BMC Ecology and Evolution
- Discipline: Evolutionary biology
- Language: English

Publication details
- Former name: BMC Evolutionary Biology
- History: 2001–present
- Publisher: BioMed Central
- Open access: Yes
- License: Creative Commons Attribution
- Impact factor: 3.260 (2020)

Standard abbreviations
- ISO 4: BMC Ecol. Evol.

Indexing
- BMC Ecology and Evolution
- CODEN: BEEMCV
- ISSN: 2730-7182
- OCLC no.: 1237830660
- BMC Evolutionary Biology
- CODEN: BEBMCG
- ISSN: 1471-2148
- OCLC no.: 47657384

Links
- Journal homepage; Online archive;

= BMC Ecology and Evolution =

BMC Ecology and Evolution (since January 2021), previously BMC Evolutionary Biology (2001–2020), is a peer-reviewed open access scientific journal covering all fields of evolutionary biology, including phylogenetics and palaeontology. It was established in 2001 and is part of a series of BMC journals published by BioMed Central. It was an early journal to integrate with the Dryad Digital Repository to share supplementary data, and it also organises a yearly image competition to help capture the diversity of the planet's flora and fauna.

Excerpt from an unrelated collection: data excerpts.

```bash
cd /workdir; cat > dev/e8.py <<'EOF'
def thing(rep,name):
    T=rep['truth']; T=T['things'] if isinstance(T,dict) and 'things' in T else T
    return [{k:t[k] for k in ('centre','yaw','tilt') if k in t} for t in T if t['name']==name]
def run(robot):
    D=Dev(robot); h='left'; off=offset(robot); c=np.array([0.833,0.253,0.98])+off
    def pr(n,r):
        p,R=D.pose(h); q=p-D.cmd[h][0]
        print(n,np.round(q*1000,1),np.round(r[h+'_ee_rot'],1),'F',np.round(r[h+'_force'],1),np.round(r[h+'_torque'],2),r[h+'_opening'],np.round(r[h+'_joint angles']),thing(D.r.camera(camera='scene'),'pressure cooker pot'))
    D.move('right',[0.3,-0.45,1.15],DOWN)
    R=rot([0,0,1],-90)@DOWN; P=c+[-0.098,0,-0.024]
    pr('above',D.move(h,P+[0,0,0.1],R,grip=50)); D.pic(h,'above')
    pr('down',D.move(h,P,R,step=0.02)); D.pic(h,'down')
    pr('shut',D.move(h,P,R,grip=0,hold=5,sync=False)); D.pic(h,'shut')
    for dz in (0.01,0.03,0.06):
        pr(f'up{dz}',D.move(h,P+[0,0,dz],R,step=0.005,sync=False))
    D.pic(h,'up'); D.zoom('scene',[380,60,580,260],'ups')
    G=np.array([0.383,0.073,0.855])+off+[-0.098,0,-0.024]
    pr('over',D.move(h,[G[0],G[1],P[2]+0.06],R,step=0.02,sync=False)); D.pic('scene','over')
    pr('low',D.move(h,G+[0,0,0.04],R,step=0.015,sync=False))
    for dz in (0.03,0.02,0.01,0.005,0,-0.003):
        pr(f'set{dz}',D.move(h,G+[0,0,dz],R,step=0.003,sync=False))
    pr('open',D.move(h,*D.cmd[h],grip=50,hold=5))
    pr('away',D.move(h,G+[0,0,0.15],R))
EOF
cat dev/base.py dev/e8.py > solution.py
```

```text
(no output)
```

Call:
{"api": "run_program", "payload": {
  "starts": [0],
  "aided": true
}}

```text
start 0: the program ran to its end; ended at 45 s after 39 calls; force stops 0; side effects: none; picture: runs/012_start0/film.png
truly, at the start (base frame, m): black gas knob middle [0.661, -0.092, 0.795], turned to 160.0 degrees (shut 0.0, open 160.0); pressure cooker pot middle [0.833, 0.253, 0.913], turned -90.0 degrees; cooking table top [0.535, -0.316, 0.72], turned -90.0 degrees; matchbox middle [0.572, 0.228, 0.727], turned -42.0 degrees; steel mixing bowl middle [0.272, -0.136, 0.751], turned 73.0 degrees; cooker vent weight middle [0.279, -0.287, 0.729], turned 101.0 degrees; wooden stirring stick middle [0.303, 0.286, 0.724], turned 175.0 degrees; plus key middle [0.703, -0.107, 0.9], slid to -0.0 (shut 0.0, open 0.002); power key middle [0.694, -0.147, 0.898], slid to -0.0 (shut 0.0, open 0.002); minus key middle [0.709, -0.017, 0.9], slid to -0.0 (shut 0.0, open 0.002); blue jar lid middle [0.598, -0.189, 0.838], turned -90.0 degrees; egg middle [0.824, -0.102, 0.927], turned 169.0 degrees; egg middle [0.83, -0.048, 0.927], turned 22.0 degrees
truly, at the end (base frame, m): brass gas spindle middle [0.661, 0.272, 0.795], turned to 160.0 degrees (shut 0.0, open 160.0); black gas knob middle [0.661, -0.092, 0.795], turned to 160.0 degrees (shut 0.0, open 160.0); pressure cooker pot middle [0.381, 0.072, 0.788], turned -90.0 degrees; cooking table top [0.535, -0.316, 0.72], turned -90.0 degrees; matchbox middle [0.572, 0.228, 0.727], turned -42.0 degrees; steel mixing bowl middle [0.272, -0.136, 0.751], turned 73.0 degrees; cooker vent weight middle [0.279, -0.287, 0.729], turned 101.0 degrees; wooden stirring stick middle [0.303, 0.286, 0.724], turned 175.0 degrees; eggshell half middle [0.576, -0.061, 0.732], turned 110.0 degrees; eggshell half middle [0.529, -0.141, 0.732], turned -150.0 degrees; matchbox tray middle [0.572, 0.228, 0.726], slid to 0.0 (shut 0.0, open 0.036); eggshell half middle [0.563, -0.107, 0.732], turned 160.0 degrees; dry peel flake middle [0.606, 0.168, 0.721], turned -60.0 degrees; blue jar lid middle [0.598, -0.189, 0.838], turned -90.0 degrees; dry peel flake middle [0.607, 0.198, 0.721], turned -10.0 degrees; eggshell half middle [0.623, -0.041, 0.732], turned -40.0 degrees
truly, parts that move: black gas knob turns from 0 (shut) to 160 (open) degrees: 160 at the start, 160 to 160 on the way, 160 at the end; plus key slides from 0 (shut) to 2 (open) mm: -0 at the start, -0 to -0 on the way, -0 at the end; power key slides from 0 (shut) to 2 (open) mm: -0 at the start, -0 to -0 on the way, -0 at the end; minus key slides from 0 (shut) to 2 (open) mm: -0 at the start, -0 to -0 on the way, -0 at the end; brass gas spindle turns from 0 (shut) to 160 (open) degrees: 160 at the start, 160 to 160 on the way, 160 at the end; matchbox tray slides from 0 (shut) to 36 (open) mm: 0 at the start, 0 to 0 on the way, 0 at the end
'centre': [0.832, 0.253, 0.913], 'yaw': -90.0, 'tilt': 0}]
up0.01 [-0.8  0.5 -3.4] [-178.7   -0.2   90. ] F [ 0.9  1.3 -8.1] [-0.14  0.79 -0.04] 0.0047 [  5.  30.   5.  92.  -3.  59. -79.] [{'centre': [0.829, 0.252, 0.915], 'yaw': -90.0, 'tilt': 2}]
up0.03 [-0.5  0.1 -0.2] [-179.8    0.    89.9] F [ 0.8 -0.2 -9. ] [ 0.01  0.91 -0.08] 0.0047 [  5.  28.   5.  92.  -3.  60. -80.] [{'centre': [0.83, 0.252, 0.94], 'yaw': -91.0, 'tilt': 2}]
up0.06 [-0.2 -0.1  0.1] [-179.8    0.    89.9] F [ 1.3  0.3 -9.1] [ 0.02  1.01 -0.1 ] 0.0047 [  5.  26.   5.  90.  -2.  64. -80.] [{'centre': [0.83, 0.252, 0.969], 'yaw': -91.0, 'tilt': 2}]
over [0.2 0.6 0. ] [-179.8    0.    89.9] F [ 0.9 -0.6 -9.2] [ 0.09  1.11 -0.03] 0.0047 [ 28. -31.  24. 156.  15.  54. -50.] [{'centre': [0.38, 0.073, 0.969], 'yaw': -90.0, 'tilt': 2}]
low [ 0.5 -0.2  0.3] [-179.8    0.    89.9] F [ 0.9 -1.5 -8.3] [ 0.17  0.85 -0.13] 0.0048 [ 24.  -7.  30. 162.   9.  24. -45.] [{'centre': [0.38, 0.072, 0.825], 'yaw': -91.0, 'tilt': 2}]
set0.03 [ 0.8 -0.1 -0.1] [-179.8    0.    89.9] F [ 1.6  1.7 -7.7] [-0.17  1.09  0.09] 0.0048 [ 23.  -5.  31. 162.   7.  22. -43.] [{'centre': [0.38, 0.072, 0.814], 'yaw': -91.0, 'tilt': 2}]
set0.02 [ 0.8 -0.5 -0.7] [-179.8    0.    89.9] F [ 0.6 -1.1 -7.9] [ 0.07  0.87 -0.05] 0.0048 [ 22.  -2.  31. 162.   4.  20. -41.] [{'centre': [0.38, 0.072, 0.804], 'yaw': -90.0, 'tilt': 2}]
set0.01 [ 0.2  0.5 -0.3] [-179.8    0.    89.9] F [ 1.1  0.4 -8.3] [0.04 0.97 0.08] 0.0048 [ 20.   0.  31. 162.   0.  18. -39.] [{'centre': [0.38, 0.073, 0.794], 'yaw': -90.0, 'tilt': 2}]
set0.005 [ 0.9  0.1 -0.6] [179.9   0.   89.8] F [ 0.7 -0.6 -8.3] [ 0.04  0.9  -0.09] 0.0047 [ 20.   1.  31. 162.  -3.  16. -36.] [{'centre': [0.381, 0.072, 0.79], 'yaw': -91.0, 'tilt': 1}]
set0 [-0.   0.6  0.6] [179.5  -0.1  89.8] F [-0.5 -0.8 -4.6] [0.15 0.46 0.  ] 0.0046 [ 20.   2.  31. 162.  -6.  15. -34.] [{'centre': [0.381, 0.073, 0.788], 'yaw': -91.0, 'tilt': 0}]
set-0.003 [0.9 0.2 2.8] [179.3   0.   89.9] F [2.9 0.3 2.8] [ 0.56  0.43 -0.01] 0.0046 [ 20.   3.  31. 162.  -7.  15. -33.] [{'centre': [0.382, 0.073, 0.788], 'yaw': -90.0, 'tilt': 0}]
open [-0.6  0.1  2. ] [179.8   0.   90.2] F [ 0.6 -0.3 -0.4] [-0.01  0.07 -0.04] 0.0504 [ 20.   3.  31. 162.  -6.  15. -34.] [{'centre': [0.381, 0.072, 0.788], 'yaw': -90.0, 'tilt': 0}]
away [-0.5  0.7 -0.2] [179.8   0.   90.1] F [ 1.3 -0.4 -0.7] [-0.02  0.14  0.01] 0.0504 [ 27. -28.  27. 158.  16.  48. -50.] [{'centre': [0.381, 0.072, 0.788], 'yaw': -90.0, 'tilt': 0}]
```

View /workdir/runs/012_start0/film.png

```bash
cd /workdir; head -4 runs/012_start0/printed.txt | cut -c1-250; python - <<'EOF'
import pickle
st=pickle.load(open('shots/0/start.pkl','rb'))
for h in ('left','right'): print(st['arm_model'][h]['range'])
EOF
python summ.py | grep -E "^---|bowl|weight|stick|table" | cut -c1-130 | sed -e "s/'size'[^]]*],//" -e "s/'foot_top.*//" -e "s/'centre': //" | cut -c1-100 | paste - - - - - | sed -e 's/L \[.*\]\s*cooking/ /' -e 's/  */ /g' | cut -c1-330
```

== Abstracting and indexing ==
The journal is abstracted and indexed in:

- Index Medicus/MEDLINE/PubMed
- BIOSIS Previews
- Chemical Abstracts Service
- EMBASE
- Scopus
- The Zoological Record
- CAB International
- Science Citation Index
- Current Contents/Agriculture, Biology & Environmental Sciences

According to the Journal Citation Reports, the journal has a 2020 impact factor of 3.260.